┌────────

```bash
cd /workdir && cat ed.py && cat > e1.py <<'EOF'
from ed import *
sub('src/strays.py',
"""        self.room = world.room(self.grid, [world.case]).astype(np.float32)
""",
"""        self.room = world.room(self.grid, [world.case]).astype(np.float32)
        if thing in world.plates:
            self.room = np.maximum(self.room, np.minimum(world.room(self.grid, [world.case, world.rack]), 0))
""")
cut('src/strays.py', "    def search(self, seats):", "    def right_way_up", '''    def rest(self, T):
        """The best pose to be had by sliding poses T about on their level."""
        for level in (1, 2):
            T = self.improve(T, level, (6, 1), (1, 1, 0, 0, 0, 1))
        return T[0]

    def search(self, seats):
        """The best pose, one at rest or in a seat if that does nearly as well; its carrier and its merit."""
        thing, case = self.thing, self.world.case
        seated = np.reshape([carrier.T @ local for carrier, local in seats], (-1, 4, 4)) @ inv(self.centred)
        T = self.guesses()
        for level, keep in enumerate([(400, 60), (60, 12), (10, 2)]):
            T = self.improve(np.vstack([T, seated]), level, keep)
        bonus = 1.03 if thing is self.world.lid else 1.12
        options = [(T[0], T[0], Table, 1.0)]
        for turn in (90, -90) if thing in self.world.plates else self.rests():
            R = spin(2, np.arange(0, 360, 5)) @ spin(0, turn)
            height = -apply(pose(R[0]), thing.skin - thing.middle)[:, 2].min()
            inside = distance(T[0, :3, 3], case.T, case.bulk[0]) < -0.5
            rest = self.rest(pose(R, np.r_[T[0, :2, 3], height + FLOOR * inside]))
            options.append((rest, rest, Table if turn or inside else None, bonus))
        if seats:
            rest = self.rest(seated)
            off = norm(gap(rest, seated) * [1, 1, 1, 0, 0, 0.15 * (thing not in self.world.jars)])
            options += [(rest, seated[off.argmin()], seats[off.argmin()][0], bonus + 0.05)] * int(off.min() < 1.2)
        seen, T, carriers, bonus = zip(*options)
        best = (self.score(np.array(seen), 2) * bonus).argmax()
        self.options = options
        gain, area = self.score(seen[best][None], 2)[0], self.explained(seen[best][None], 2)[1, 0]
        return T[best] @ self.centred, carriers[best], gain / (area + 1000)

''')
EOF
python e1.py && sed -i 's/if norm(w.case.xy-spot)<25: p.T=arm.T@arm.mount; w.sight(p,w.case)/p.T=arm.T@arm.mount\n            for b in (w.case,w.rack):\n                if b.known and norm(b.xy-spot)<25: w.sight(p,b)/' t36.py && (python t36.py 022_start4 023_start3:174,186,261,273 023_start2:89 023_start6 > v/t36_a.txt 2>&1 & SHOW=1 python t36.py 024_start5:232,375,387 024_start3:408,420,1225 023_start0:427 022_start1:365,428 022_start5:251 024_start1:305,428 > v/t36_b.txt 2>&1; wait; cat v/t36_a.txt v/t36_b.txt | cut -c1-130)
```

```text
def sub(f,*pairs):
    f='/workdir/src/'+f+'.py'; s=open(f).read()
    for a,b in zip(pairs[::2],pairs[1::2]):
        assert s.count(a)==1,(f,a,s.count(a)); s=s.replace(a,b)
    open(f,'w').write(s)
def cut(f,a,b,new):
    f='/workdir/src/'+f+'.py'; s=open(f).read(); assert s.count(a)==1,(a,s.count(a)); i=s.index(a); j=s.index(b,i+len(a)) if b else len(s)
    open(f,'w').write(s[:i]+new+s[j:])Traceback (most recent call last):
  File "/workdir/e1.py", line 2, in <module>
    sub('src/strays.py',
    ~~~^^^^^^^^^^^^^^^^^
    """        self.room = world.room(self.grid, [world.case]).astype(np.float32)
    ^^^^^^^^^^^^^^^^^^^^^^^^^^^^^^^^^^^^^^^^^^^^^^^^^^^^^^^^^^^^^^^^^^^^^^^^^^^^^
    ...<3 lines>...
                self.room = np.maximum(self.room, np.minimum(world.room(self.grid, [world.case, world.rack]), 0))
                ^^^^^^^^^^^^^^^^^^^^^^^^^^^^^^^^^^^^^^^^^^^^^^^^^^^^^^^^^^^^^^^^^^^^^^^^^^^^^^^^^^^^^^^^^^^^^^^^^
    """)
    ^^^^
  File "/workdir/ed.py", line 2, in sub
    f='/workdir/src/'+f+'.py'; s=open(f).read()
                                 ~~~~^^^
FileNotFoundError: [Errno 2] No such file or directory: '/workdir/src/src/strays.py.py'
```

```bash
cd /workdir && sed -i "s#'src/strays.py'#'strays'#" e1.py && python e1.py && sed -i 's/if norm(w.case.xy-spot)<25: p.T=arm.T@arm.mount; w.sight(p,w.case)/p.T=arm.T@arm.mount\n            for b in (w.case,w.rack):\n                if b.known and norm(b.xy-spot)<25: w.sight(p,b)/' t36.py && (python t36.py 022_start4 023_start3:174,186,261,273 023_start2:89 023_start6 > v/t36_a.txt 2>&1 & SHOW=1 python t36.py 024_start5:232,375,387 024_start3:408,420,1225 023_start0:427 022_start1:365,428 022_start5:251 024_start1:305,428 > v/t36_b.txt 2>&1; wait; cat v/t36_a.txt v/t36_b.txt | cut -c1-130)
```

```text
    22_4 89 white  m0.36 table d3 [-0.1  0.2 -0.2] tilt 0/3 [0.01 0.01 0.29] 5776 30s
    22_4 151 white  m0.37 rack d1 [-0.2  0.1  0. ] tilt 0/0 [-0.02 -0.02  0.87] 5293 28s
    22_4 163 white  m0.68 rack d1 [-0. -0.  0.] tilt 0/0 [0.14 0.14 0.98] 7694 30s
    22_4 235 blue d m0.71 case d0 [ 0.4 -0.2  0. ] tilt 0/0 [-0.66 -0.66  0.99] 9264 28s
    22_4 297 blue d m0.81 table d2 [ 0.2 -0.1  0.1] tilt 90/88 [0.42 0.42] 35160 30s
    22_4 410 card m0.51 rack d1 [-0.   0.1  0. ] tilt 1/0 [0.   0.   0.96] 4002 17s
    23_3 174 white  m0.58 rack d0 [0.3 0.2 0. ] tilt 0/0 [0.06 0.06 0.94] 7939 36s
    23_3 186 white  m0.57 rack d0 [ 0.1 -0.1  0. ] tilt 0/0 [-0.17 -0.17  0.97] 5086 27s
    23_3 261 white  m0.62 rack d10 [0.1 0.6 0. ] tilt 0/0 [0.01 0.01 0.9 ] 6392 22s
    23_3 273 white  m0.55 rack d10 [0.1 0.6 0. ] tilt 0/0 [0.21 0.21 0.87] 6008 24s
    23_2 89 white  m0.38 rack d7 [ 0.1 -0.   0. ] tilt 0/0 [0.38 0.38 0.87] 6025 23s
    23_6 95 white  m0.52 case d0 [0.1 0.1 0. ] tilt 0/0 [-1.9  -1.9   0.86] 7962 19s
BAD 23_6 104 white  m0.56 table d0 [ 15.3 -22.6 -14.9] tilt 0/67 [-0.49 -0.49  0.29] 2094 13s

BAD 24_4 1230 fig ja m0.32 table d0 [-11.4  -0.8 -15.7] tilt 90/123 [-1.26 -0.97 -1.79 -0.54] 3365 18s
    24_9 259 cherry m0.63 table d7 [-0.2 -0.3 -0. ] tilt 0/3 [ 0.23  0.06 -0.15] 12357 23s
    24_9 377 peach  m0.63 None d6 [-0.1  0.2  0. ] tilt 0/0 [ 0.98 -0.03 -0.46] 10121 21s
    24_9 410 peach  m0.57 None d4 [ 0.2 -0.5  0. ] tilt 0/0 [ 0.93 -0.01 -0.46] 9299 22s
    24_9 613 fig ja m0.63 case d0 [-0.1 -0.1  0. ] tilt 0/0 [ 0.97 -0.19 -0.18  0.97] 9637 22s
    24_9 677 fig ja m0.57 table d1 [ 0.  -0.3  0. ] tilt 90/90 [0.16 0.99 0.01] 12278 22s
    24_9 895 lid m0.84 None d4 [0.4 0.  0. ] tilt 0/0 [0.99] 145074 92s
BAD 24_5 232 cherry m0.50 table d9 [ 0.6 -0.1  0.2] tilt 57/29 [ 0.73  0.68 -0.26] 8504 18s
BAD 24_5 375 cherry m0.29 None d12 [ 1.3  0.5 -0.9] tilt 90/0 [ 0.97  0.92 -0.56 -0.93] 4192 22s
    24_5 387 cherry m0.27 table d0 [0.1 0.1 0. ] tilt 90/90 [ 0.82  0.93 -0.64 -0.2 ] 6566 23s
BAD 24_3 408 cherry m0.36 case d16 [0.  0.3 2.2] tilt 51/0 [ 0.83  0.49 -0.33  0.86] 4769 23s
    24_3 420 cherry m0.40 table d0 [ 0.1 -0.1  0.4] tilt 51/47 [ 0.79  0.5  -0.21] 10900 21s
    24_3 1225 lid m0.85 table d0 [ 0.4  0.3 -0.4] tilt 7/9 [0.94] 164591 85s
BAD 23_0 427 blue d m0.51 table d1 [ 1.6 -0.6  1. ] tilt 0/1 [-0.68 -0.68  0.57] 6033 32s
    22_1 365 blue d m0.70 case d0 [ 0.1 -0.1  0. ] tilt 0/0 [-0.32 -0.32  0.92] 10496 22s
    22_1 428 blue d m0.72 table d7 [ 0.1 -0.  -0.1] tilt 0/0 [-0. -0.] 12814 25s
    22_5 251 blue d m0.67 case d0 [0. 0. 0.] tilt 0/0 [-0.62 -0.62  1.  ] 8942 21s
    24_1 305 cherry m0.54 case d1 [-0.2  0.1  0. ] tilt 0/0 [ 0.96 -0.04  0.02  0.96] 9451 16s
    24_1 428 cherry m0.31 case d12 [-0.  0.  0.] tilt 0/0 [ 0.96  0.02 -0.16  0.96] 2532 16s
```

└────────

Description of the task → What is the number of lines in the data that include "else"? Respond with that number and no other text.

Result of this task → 4